The semisimple part of the algebra of derivations of a solvable Lie algebra (Q1809704)

Every semisimple Lie algebra is isomorphic (via adjoint representation) to its algebra of derivations. As for nilpotent Lie algebras, the situation is quite different: In view of a construction due to Y. Benoist, for every natural number \(p\geq 3\) there exists a \(p\)-step nilpotent Lie algebra \({\mathfrak N}({\mathfrak S},p)\) whose algebra of derivations has a prescribed Levi factor \({\mathfrak S}\) [cf. C. R. Acad. Sci., Paris, Sér. I 307, 901-904 (1988; Zbl 0664.17007)]. The main theorem of the paper under review is a nice variant of the above fact.
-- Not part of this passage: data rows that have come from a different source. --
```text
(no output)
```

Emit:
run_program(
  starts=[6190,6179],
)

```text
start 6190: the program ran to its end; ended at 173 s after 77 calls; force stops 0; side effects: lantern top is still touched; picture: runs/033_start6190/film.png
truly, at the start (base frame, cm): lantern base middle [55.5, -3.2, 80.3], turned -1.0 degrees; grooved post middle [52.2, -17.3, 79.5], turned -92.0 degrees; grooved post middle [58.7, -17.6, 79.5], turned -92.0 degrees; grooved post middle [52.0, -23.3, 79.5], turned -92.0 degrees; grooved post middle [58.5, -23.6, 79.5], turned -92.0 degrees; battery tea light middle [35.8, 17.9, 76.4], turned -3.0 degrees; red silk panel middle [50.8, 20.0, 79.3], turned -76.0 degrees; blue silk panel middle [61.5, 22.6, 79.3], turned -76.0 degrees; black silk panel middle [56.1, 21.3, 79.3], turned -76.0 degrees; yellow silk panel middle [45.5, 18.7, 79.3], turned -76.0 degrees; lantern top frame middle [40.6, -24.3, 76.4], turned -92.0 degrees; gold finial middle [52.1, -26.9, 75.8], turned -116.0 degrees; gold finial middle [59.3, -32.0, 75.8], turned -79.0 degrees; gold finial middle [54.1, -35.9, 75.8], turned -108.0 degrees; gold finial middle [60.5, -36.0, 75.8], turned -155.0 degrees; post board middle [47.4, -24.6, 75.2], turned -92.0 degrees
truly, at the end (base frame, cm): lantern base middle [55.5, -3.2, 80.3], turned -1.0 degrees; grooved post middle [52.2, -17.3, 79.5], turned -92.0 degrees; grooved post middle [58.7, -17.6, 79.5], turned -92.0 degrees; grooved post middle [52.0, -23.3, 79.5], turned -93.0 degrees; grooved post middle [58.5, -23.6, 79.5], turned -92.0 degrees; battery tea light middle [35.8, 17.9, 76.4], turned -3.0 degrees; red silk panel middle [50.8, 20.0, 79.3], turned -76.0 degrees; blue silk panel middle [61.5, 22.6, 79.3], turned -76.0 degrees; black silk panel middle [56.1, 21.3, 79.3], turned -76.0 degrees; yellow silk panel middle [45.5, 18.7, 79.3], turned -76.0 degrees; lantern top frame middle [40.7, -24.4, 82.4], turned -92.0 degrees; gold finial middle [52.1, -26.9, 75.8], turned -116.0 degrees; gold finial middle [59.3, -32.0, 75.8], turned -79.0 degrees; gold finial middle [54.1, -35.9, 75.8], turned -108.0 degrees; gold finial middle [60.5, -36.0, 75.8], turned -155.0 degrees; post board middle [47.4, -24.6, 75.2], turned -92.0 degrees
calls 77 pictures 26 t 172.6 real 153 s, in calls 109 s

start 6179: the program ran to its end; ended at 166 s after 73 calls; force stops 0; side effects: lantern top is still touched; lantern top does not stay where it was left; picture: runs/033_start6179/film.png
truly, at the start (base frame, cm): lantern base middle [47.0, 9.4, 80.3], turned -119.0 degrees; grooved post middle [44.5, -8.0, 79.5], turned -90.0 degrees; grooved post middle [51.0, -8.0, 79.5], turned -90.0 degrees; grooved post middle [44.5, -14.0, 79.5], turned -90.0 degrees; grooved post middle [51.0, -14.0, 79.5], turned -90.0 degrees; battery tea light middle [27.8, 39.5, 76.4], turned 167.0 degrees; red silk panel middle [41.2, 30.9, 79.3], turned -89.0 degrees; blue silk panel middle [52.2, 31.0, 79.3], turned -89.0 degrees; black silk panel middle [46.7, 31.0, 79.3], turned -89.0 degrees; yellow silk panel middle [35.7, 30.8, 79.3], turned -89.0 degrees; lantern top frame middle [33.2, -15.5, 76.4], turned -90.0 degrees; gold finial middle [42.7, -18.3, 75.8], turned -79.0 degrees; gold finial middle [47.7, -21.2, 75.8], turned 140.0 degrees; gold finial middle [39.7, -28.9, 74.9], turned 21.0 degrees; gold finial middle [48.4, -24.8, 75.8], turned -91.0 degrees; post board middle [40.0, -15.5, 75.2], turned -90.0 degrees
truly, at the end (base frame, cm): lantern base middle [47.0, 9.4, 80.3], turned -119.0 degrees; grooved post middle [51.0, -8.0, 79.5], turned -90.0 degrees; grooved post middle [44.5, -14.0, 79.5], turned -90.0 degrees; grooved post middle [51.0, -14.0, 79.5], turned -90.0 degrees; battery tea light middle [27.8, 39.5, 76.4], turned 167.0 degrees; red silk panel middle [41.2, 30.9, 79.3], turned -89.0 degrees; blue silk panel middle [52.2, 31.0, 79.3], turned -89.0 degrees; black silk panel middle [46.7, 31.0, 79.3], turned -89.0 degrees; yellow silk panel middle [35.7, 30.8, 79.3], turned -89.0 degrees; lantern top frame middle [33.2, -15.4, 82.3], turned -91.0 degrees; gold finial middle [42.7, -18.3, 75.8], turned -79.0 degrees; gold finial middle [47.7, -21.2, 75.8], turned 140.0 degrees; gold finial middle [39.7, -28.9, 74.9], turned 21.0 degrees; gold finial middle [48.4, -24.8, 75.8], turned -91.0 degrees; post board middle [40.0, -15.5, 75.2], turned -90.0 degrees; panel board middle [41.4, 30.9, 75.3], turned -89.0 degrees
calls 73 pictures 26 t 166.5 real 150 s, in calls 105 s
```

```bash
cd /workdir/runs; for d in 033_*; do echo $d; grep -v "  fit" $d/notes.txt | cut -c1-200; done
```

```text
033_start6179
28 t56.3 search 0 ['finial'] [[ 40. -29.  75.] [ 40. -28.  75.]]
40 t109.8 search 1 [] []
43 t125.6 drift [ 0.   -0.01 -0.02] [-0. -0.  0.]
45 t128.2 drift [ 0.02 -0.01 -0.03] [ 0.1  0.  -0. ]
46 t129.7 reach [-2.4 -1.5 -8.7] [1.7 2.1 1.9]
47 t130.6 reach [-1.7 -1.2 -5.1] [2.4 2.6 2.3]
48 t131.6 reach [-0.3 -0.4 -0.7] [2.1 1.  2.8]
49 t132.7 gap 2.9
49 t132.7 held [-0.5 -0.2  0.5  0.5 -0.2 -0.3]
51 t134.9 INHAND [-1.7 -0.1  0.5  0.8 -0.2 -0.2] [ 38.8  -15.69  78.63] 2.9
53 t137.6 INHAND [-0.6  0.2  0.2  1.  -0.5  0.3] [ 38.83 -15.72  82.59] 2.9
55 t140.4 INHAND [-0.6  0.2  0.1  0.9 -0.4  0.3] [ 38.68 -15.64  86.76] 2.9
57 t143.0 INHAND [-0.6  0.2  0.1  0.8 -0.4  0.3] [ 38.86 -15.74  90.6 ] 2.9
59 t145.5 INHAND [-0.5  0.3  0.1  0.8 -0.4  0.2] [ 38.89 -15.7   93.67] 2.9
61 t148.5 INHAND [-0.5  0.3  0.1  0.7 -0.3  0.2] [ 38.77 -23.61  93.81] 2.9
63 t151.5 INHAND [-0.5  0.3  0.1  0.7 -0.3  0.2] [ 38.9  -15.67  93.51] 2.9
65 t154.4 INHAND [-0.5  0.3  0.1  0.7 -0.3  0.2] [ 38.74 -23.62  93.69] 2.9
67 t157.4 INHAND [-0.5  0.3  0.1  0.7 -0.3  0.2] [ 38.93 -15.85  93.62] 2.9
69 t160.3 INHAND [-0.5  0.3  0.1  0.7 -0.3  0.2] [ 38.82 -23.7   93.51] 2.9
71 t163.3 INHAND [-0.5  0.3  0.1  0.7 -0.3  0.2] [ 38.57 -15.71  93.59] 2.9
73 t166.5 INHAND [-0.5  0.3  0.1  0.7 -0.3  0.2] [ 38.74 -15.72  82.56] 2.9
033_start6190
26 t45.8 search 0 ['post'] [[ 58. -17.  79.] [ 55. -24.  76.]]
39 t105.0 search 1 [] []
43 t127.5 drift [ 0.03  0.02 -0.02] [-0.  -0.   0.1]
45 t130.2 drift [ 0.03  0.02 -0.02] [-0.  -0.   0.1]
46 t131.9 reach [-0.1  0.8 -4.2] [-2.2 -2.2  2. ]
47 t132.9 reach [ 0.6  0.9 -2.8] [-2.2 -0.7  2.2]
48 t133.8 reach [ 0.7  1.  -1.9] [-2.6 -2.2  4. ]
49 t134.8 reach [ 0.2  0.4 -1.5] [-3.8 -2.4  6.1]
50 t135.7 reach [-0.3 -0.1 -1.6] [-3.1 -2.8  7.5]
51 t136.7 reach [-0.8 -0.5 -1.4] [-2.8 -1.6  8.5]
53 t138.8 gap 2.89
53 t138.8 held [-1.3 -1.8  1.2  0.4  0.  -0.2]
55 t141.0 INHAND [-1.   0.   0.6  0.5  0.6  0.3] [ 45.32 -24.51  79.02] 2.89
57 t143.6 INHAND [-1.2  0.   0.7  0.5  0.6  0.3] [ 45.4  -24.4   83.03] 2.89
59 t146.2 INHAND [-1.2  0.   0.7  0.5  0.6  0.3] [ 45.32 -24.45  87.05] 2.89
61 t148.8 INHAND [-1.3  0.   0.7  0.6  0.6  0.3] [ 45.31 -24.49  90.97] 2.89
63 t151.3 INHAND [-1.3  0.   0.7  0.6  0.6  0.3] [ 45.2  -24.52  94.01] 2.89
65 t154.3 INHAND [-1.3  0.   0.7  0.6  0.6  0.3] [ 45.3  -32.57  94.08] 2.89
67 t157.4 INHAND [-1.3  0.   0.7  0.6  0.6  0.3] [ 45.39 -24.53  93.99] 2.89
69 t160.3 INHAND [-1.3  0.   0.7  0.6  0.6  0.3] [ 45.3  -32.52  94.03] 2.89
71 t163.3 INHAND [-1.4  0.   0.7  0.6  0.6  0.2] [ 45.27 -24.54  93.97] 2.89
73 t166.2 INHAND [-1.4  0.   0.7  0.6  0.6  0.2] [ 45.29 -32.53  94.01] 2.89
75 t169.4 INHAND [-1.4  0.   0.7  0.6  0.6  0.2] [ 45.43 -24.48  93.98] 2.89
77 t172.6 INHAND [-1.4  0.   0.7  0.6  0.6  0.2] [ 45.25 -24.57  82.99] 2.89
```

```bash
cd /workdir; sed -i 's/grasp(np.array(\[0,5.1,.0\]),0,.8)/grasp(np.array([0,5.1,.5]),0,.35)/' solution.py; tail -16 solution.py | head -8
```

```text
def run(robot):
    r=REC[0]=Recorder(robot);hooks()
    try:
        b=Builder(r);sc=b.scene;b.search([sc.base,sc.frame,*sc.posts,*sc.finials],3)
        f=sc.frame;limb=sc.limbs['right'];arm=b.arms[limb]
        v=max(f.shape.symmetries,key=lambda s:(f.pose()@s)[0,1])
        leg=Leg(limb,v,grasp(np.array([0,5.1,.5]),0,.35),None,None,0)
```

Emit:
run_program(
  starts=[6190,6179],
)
Namely, one uses a semidirect product of \({\mathfrak N}({\mathfrak S},p)\) with one of its invertible derivations to prove the following statement: ``For every semisimple Lie algebra \({\mathfrak S}\) and every \(q\geq 3\) there exists a \(q\)-step solvable Lie algebra \({\mathfrak R}\) (depending on \({\mathfrak S}\) and \(q\)) such that \({\mathfrak R}\) is non-nilpotent and \({\mathfrak S}\) is isomorphic to the Levi factor of the algebra of derivations of \({\mathfrak R}\).'' (All the constructions of the paper are carried out for finite dimensional Lie algebras over some commutative field of characteristic 0).